Solver Settings & Performance Tuning

Solver Settings

The ODE solver used for ray tracing has four tunable parameters, exposed via TracerSettings. The defaults are chosen to work well for typical ECRH scenarios in metre-scale devices:

import raytrax

settings = raytrax.TracerSettings(
    relative_tolerance=1e-4,   # PID controller rtol
    absolute_tolerance=1e-6,   # PID controller atol
    max_step_size=0.05,        # metres
    max_arc_length=20.0,       # metres
)

result = raytrax.trace(mag_conf, profiles, beam, settings=settings)

Because all four fields are ordinary JAX values (not static compile-time constants), changing them does not trigger a recompilation (see below).

When to Adjust the Settings

max_step_size is the most impactful parameter. The adaptive controller (Tsit5 + PIDController) will take steps smaller than this when needed, but never larger. Reducing it forces finer integration near caustics or in steep-gradient regions — at the cost of more steps.

relative_tolerance / absolute_tolerance control the error estimate the PID controller tries to satisfy per step. Tightening them (e.g. rtol=1e-6) improves accuracy but increases the number of steps. The defaults are sufficient for power deposition profiles; gradient-based optimisation may benefit from tighter tolerances.

max_arc_length is a safety cutoff. Rays that haven't terminated (by leaving the plasma or being absorbed) are stopped at this arc length. 20 m is generous for any current fusion device; you would only need to lower it to speed up debugging of misconfigured inputs, or raise it for very large devices.

JAX Compilation

Raytrax is built on JAX, which compiles Python functions to optimised machine code the first time they are called. On subsequent calls with inputs of the same types and shapes, the cached compiled function is reused — making repeated calls (e.g. inside an optimisation loop) very fast.
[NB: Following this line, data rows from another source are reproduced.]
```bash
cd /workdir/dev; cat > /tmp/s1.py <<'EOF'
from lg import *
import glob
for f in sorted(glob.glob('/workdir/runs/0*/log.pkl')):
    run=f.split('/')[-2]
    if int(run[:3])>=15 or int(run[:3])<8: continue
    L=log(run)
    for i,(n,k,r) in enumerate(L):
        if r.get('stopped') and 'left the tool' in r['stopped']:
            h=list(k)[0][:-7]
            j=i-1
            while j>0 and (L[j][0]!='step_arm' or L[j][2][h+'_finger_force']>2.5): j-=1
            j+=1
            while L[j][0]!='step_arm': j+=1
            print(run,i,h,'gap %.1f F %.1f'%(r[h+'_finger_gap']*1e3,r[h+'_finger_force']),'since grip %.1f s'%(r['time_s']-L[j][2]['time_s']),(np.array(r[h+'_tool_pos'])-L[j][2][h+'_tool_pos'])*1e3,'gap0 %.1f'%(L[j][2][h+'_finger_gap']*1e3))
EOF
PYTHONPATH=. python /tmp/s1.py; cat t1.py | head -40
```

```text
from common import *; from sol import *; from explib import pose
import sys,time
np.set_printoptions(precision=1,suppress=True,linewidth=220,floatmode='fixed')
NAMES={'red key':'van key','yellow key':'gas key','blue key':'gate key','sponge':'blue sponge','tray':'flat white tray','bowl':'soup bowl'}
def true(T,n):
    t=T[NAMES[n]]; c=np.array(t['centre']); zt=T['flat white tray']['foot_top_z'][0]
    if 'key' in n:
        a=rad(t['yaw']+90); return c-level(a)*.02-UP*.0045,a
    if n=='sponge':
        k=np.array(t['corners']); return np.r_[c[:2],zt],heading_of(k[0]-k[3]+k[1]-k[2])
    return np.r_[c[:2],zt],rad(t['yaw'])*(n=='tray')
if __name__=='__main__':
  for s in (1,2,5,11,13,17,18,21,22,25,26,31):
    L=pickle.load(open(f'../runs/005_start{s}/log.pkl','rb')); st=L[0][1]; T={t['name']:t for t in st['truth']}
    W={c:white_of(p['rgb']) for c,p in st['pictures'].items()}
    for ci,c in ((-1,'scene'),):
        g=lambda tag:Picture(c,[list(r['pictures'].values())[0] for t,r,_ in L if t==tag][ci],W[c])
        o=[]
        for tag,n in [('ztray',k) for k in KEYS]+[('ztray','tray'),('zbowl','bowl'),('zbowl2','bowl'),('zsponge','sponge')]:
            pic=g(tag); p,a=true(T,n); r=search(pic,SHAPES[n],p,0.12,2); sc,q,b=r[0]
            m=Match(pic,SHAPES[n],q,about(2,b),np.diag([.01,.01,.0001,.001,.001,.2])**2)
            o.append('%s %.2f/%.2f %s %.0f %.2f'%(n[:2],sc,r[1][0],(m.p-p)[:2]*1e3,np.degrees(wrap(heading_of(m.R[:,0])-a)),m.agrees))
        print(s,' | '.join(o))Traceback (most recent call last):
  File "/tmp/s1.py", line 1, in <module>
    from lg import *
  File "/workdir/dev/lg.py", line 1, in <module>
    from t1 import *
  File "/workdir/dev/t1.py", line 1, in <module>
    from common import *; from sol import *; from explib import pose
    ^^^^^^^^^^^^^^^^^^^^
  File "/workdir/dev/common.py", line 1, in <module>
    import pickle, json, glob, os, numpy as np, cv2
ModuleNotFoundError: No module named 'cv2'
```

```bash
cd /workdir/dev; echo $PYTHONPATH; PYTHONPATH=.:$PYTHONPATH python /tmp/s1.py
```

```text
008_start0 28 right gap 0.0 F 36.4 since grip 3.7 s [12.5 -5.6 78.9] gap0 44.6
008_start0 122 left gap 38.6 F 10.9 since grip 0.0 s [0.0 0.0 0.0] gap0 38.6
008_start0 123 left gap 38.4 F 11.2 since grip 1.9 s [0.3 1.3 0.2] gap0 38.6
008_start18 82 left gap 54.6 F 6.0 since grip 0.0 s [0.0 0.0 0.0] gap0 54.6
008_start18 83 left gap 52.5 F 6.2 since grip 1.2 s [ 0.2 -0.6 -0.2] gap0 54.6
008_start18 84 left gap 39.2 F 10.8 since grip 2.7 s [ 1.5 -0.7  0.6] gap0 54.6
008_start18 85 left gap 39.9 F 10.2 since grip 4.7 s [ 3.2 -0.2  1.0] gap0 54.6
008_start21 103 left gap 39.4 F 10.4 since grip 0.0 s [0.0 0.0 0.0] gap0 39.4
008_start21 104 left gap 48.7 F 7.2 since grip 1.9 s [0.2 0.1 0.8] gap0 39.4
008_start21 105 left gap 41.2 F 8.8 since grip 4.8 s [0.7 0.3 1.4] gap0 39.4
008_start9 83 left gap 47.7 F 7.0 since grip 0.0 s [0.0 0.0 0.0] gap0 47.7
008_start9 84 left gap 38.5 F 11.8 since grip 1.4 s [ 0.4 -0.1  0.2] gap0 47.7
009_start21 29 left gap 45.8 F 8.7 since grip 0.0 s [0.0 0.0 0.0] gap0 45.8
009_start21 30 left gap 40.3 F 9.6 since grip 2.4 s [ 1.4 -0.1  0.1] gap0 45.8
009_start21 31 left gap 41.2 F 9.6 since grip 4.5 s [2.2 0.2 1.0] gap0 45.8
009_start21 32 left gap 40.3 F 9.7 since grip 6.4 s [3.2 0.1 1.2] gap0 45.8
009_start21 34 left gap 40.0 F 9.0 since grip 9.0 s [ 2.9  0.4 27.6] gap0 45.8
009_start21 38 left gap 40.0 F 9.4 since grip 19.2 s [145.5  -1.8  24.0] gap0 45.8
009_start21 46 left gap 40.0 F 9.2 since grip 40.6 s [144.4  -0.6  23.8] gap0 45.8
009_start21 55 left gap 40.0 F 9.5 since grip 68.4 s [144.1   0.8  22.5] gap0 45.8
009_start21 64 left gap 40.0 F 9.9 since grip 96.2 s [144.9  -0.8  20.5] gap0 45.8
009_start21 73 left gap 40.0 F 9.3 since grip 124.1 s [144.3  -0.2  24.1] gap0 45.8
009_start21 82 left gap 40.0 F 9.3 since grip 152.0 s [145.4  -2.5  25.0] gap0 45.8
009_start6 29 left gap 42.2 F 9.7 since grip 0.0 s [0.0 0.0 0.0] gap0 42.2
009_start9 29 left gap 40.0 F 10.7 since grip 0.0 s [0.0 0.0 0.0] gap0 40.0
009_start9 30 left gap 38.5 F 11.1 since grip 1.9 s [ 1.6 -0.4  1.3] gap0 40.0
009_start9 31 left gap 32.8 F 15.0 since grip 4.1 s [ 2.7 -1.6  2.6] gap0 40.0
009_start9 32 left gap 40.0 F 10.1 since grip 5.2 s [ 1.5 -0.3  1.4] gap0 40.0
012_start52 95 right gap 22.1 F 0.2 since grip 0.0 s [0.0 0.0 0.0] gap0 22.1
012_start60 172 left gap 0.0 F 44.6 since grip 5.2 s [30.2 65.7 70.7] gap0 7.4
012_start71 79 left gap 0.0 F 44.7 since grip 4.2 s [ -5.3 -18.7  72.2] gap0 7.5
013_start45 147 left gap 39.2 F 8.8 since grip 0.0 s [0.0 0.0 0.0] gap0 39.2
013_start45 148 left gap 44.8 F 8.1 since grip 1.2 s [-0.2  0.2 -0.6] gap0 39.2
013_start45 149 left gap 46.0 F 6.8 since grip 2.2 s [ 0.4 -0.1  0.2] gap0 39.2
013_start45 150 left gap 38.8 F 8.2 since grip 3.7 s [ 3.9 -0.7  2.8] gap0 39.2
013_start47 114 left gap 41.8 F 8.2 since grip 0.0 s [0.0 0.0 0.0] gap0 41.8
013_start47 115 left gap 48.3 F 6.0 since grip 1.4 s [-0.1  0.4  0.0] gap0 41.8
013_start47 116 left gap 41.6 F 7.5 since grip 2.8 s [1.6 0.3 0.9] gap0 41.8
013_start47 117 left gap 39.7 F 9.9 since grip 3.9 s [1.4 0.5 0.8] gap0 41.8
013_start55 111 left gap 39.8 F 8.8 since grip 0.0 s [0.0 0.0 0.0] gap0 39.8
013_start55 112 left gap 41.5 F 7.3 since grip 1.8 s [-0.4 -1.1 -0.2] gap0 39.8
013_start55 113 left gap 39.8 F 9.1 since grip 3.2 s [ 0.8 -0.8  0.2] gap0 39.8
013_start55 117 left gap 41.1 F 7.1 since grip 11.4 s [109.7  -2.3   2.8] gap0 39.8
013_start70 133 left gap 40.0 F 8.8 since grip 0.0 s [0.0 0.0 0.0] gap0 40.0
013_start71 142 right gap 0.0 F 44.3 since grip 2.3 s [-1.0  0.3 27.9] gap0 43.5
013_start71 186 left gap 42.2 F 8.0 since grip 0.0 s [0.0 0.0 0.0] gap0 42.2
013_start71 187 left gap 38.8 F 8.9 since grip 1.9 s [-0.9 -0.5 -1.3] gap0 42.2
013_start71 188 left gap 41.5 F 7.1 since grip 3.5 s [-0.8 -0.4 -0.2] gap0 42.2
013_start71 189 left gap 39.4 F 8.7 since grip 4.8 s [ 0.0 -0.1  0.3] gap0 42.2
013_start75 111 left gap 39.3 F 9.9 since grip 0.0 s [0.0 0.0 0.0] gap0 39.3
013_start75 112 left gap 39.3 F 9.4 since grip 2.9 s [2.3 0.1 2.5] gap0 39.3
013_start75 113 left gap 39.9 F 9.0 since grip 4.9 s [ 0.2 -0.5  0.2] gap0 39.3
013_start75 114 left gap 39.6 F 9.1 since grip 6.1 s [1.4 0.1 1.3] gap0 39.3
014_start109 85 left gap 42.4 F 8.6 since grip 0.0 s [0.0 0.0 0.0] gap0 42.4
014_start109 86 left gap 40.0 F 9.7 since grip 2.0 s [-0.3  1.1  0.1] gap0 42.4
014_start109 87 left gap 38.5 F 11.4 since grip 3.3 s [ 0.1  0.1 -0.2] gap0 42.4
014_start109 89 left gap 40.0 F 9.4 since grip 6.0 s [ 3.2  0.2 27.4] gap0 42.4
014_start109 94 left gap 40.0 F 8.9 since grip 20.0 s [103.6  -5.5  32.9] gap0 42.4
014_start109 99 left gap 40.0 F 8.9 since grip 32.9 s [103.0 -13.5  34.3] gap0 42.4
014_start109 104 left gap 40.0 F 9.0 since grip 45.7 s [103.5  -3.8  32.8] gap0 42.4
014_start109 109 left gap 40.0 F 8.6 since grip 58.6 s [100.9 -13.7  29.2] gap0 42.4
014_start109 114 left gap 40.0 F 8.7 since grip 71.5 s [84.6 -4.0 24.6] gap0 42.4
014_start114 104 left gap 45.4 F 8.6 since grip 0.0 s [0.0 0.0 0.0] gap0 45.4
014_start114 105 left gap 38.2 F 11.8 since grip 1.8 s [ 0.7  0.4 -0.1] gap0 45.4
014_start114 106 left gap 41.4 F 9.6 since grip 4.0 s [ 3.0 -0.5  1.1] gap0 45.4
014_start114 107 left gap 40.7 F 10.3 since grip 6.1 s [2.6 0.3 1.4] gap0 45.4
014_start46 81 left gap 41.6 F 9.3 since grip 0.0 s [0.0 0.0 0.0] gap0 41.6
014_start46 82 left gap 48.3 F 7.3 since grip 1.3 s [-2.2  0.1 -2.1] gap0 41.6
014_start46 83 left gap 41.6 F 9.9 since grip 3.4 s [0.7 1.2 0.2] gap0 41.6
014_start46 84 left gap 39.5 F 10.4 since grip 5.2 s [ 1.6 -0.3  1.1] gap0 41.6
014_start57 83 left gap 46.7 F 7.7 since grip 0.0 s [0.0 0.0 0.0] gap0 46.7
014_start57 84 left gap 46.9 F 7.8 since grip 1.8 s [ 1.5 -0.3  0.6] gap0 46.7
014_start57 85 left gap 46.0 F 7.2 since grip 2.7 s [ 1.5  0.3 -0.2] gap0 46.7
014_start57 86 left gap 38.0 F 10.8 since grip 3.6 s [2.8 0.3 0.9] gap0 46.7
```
The first call to trace is therefore noticeably slower than all subsequent ones. This is expected and is the reason Raytrax is designed to be used as a library inside a program, not as a command-line tool.

What Triggers a Recompilation

JAX recompiles whenever the structure of the inputs changes. For Raytrax, this means:

In practice, your grid shapes and device type are fixed for a given study, so you typically pay the compilation cost once per Python session.

Pre-warming the Cache

If you want to avoid the compilation delay inside a time-sensitive loop, call trace once with representative inputs before your main computation:

import raytrax

# One-time compilation warm-up
_ = raytrax.trace(mag_conf, profiles, beam)

# Subsequent calls use the cached compiled function
for beam in beam_sweep:
    result = raytrax.trace(mag_conf, profiles, beam)

Persistent Compilation Cache

Pre-warming only helps within a single Python session. JAX also supports a persistent on-disk cache that stores compiled XLA artifacts between runs, so even the very first call in a new session is fast:

import jax
jax.config.update("jax_compilation_cache_dir", "/tmp/jax_cache")

import raytrax  # import after setting the cache dir

Alternatively, set the environment variable before starting Python:

export JAX_COMPILATION_CACHE_DIR=/tmp/jax_cache

The cache is keyed on the compiled computation and the JAX/XLA version, so it is invalidated automatically when you upgrade JAX. It is safe to share the cache directory across multiple scripts that use Raytrax with the same input shapes.